Хадидже не видела бывшую подругу больше месяца, и увиденное сейчас ее несказанно порадовало – и то, как за это время подурнела удачливая соперница, так вовремя спихнувшая саму Хадидже с ложа Османа и забеременевшая уже не от шахзаде, как сама торопыга-Хадидже, а от полноценного султана; и то, как нелепо ковыляет она, поджимая пальцы и придерживая обеими руками огромный живот, распирающий спальную рубаху, словно подушка, засунутая под нее ради смеха. Волосы всклокочены, под глазами черные круги, лицо отекло – ах, что за отрада для взора Хадидже, ну просто любовалась бы и любовалась! Вот только две красиво накрашенные дряни в парадных халатах султанских жен настроение портили.
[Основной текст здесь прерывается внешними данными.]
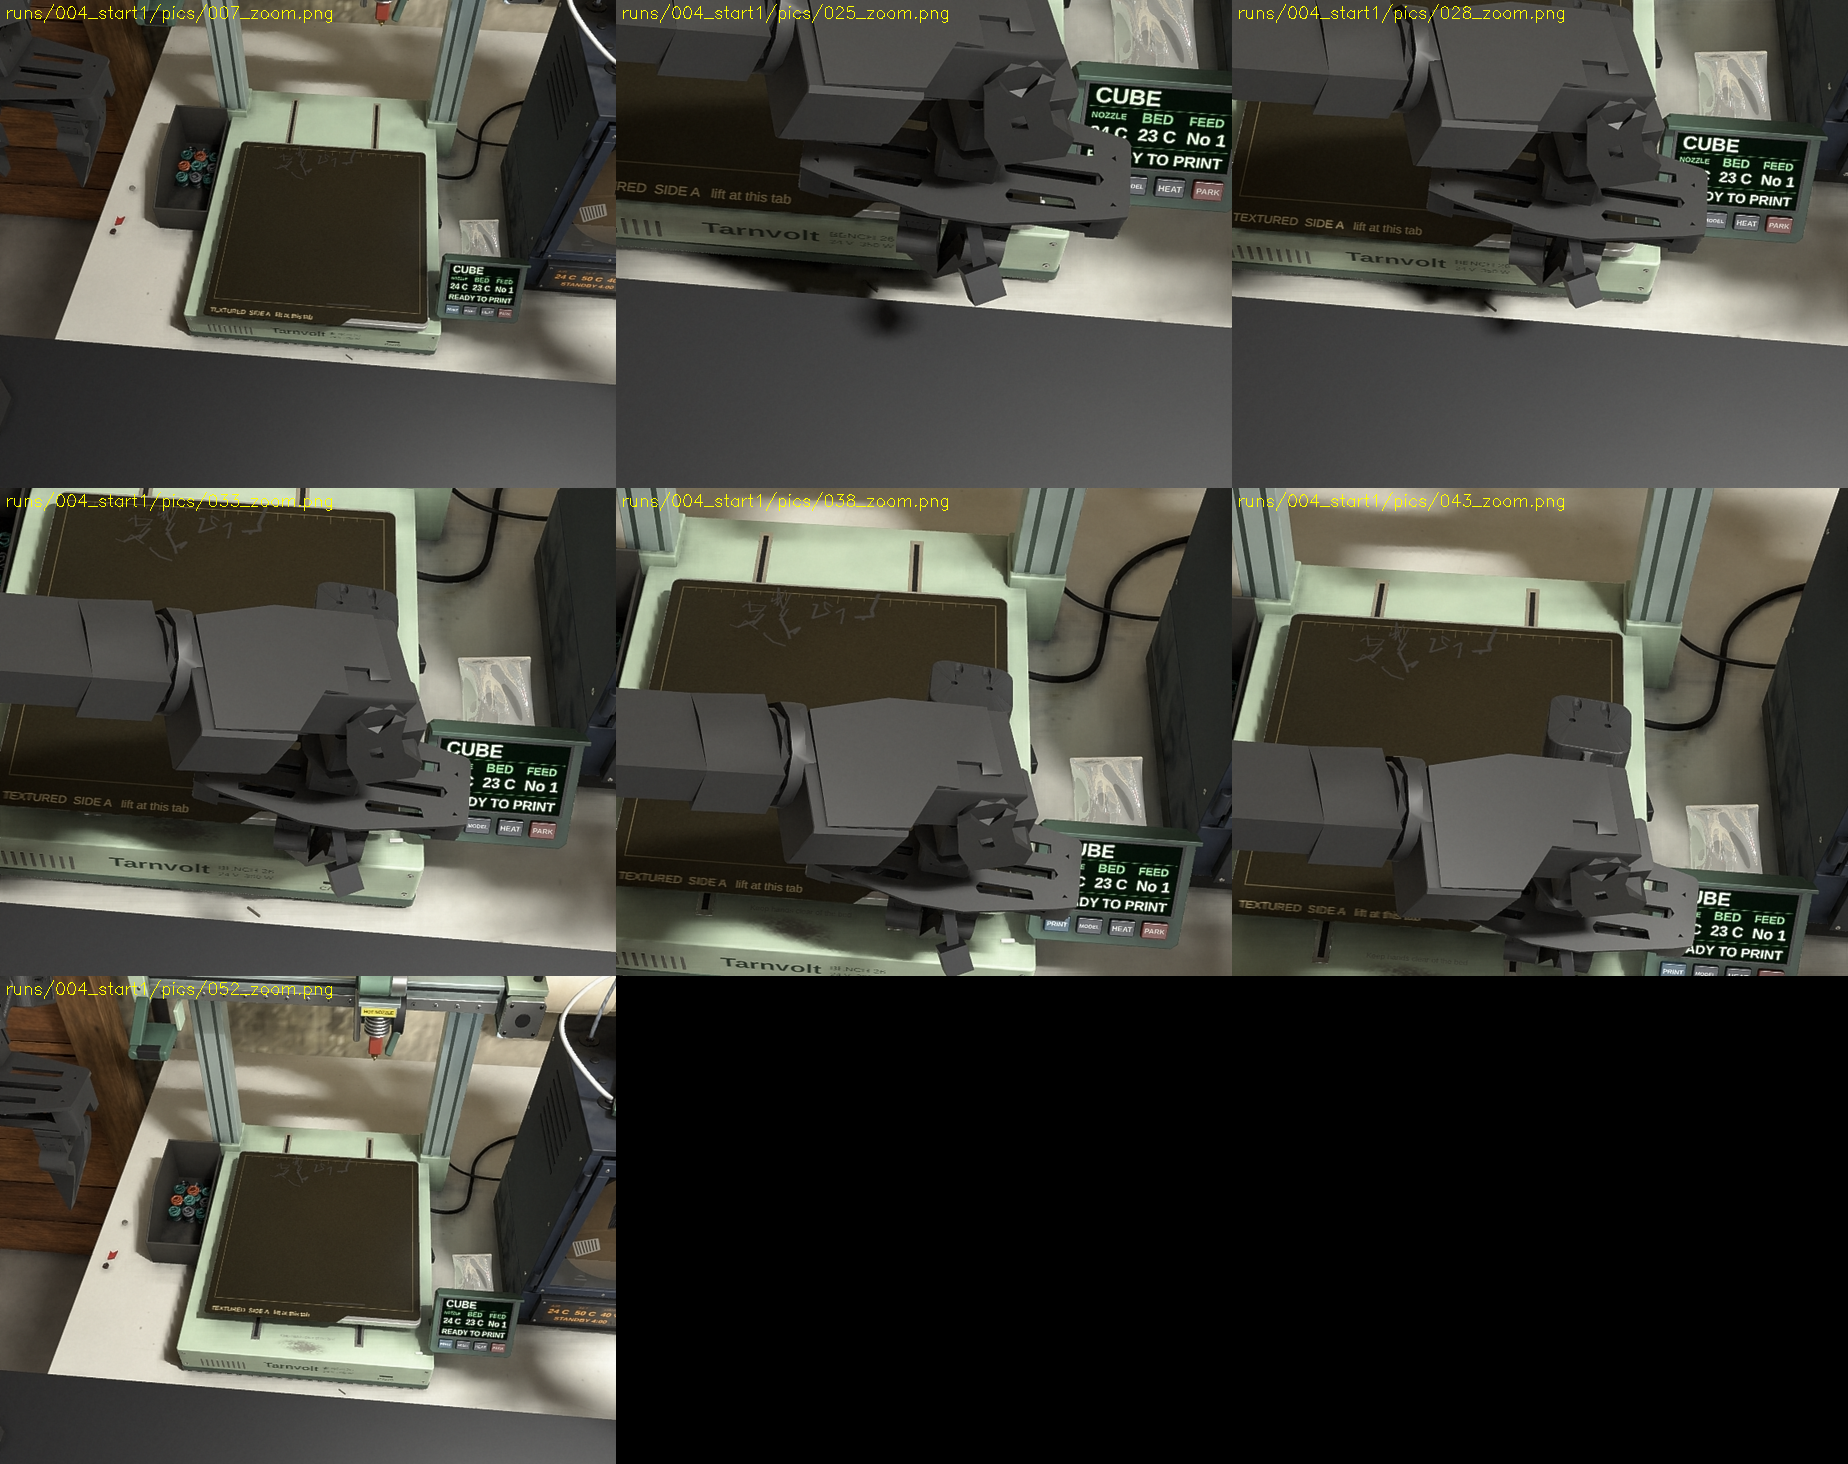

Красиво накрашенные, ха! И это сразу после молитвы-то! Значит, ритуальным омовением пренебрегли, а еще правоверные!
Та из девиц, что пониже, пихала в лицо отворачивающейся Мейлишах небольшой узкогорлый кувшинчик, из которого, очевидно, и надо было пить отраву, вторая же пыталась придержать строптивую пленницу. Сначала за плечи, но неудачно. Потом схватила за волосы и сильно ударила головой о стенку.
Вернее, попыталась ударить сильно, но девицы были неопытными, похоже, не только в ночных утехах (бревна обе, как есть бревна, хихикали евнухи, не то что ласкать – не умеют даже кричать правильно, да еще и в слезы ударились – эх вы, драгоценные потомицы благородных семейств!), но и в потасовках. Только мешали друг другу.
Хадидже вообще удивлялась: как они сами еще не попадали, запутавшись в собственных ногах? Ни одна из них на улицах Калькутты не прожила бы и двух дней. На каких же мягких коврах их растили, бедняжечек, что они умудрились до своих лет дожить, но так ничему и не научиться?
Что ж, достойное наказание султану, посмевшему отвергнуть перчатку богини.
Хадидже встала у самого края крыши, легла грудью на бортик, не опасаясь оказаться замеченной, – никто из этой увлеченной друг другом троицы все равно вверх не смотрит, им там, внизу, куда интереснее.